A plausible mechanism for the VB1-catalyzed synthesis of 1,3-oxazine derivative ‘5a’ is depicted in Scheme 2. Mannich-type condensation of aniline with formaldehyde in the presence of VB1 gives imine 7, which was then attacked by the electron-rich centre of β-naphthol to form intermediate 8. Intermediate 8, via a second Mannich-type condensation with a second molecule of formaldehyde, gives intermediate 9, which through intramolecular cyclization afforded 1,3-oxazine derivative 5a.
3 Conclusion
In conclusion, we have developed an efficient and convenient method for the synthesis of a variety of 1,3-oxazine derivatives via a one-pot, three-component condensation of anilines, formaldehyde and α- or β- naphthol catalyzed by VB1 in aqueous medium. The use of a biodegradable catalyst in a universal solvent – water –, operational simplicity and mild reaction conditions make this method attractive for the synthesis of polysubstituted oxazine derivatives.
4 Experimental
4.1 General procedure for synthesis of 1,3-oxazine derivatives (5a–f, 6a–d)
A mixture of α-or β-naphthol (1 mmol), formaldehyde (3 mmol) and VB1 (10 mol%) in water (2 mL) was stirred at room temperature for an appropriable time (Table 3). After completion of the reaction (TLC), the product was extracted with ethyl acetate (2 × 5 mL). The organic layer was washed with brine and dried over anhydrous magnesium sulfate. The solvent was removed under reduced pressure to afford solid or viscous 1,3-oxazine derivatives in excellent yield.
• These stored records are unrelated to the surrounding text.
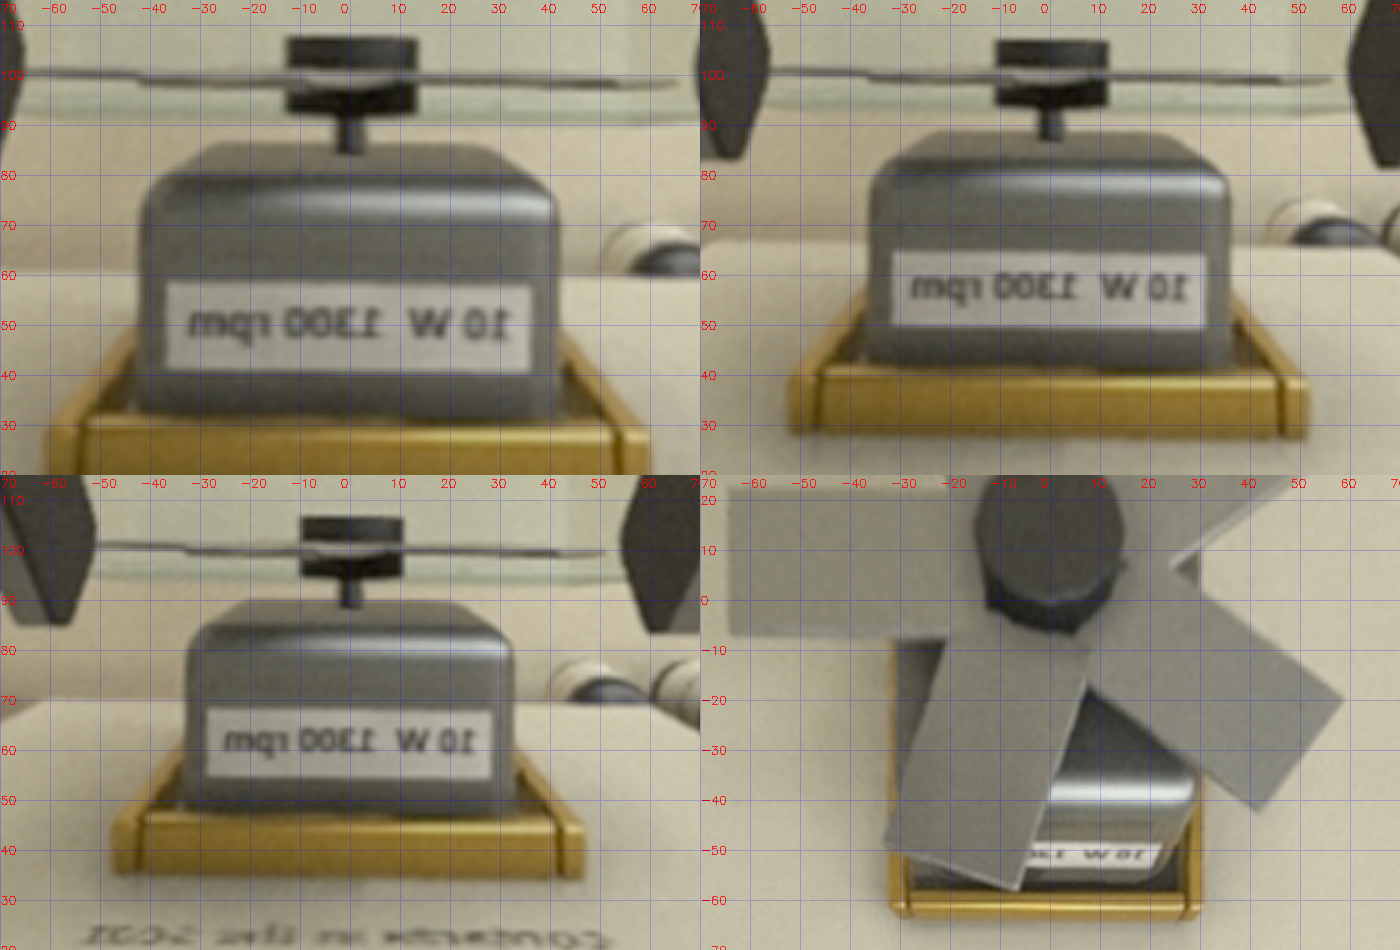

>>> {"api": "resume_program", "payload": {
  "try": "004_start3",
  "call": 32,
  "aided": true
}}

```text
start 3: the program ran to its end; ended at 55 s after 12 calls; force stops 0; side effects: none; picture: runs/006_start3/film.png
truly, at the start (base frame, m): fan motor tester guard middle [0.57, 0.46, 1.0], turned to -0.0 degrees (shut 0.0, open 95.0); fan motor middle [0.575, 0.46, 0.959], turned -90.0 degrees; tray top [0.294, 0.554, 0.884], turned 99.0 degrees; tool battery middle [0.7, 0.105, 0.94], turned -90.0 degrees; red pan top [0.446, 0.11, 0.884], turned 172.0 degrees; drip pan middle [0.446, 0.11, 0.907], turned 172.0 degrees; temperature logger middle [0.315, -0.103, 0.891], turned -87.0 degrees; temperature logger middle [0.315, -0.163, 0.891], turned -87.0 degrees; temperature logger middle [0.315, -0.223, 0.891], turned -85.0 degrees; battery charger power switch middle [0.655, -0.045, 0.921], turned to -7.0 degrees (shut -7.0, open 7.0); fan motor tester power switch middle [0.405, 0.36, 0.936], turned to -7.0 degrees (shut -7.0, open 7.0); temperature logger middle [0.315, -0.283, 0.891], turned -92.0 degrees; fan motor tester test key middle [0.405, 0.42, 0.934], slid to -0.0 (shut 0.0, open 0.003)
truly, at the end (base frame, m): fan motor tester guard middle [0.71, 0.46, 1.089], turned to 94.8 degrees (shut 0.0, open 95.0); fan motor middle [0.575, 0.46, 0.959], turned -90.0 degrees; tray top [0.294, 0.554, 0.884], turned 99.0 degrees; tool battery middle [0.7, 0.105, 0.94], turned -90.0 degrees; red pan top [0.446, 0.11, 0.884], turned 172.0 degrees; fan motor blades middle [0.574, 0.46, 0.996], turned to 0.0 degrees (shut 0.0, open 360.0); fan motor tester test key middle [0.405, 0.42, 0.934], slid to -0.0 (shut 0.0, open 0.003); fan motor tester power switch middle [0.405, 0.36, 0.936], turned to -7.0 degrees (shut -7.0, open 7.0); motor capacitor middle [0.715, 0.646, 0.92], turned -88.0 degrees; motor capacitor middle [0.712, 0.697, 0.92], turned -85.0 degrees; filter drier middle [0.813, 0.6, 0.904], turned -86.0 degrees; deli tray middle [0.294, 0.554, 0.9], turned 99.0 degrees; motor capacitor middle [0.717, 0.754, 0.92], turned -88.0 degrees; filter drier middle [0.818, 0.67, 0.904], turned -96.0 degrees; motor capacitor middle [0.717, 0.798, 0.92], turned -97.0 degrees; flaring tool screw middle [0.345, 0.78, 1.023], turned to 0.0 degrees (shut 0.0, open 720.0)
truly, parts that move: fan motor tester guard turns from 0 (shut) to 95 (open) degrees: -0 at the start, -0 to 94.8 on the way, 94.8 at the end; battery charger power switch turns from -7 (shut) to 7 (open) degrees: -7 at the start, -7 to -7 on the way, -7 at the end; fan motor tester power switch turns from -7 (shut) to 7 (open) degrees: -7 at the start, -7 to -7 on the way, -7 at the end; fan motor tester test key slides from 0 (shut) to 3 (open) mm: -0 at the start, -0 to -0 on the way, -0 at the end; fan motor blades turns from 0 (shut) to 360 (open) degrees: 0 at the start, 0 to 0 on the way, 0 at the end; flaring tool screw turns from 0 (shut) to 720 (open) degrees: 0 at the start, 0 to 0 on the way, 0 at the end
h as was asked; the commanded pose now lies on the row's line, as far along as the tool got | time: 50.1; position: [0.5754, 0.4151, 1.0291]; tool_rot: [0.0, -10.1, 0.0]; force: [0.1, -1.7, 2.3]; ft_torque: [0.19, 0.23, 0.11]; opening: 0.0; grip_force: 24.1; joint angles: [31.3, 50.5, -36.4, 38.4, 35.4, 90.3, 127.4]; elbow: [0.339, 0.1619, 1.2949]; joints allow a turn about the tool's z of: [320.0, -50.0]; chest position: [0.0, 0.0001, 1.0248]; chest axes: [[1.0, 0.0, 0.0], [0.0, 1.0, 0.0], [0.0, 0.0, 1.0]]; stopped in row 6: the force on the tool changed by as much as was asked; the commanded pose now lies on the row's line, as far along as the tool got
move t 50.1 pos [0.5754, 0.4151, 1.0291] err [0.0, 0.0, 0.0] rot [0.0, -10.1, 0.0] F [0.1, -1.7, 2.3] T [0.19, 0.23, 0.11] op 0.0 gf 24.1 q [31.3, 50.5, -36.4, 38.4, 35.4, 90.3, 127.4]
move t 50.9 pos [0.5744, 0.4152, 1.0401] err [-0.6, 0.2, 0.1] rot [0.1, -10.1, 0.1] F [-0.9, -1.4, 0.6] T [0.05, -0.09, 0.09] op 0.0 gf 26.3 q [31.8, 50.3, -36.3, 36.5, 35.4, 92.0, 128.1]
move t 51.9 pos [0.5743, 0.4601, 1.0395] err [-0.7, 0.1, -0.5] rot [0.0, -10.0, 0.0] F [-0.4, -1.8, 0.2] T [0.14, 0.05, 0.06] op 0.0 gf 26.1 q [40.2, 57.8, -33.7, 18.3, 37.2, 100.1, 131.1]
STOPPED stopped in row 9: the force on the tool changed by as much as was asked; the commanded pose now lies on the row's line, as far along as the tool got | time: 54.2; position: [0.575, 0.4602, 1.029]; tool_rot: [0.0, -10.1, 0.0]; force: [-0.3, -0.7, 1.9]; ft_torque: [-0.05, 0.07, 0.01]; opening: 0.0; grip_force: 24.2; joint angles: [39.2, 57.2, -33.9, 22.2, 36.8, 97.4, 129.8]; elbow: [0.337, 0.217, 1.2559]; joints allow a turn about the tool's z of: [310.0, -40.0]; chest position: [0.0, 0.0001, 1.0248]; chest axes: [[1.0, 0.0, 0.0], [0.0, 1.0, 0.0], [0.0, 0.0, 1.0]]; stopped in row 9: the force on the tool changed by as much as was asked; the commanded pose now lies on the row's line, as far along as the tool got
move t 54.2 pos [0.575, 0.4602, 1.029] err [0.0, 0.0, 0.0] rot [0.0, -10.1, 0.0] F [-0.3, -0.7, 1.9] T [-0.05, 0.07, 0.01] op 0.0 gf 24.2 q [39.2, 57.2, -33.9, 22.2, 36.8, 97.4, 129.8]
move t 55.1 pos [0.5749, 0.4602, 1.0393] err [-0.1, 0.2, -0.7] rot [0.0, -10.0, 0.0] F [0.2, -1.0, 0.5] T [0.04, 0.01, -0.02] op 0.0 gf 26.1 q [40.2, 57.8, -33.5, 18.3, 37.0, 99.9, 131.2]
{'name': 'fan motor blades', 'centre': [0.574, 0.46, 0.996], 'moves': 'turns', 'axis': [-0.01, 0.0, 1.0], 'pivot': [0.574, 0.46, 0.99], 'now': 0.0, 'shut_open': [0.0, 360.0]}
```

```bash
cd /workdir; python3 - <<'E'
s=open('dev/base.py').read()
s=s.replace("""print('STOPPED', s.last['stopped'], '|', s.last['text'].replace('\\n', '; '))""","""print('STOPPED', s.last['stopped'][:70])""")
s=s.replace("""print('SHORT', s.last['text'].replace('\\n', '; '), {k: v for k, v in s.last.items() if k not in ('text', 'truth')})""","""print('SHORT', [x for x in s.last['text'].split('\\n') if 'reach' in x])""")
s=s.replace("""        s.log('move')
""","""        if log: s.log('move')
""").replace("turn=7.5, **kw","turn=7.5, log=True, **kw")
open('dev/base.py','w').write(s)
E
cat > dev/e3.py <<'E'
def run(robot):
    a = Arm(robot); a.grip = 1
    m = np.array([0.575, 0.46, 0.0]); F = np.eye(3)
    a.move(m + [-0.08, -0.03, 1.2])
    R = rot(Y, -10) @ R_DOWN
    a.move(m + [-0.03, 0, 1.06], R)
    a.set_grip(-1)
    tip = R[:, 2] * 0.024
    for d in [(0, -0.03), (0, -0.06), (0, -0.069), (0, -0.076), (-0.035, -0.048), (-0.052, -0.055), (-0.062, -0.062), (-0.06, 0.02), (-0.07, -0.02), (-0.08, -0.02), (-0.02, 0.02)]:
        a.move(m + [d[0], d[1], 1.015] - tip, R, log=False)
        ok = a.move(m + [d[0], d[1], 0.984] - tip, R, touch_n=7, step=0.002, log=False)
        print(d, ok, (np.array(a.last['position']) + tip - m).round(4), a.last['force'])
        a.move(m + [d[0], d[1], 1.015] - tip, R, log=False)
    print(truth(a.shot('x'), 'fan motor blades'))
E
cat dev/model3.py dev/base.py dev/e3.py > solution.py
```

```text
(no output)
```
4.2 Spectra data of the representative compounds
4.2.1 2-Phenyl-2,3-dihydro-1H-naphtho[1,2-e][1,3]oxazine (5a)
IR (KBr, cm−1): 1610, 1590, 1450, 1215, 1032; 1H-NMR (200 MHz, DMSO-d6): δ = 5.06 (s, 2H, Ar–CH2–N), 5.70 (s, 2H, N–CH2–O), 7.01–7.89 (m, 11H, Ar–H); MS (ESI): m/z 262 (M + 1).
4.2.2 3-Phenyl-3,4-dihydro-2H-naphtho[2,1-e][1,3]oxazine (6a)
IR (KBr, cm−1): 1605, 1585, 1208, 1025; 1H-NMR (200 MHz, DMSO-d6): δ = 4.88 (s, 2H, Ar–CH2–N–), 5.62 (s, 2H, N–CH2–O), 6.89–7.78 (m, 11H, Ar–H); MS (ESI): m/z 262 (M + 1).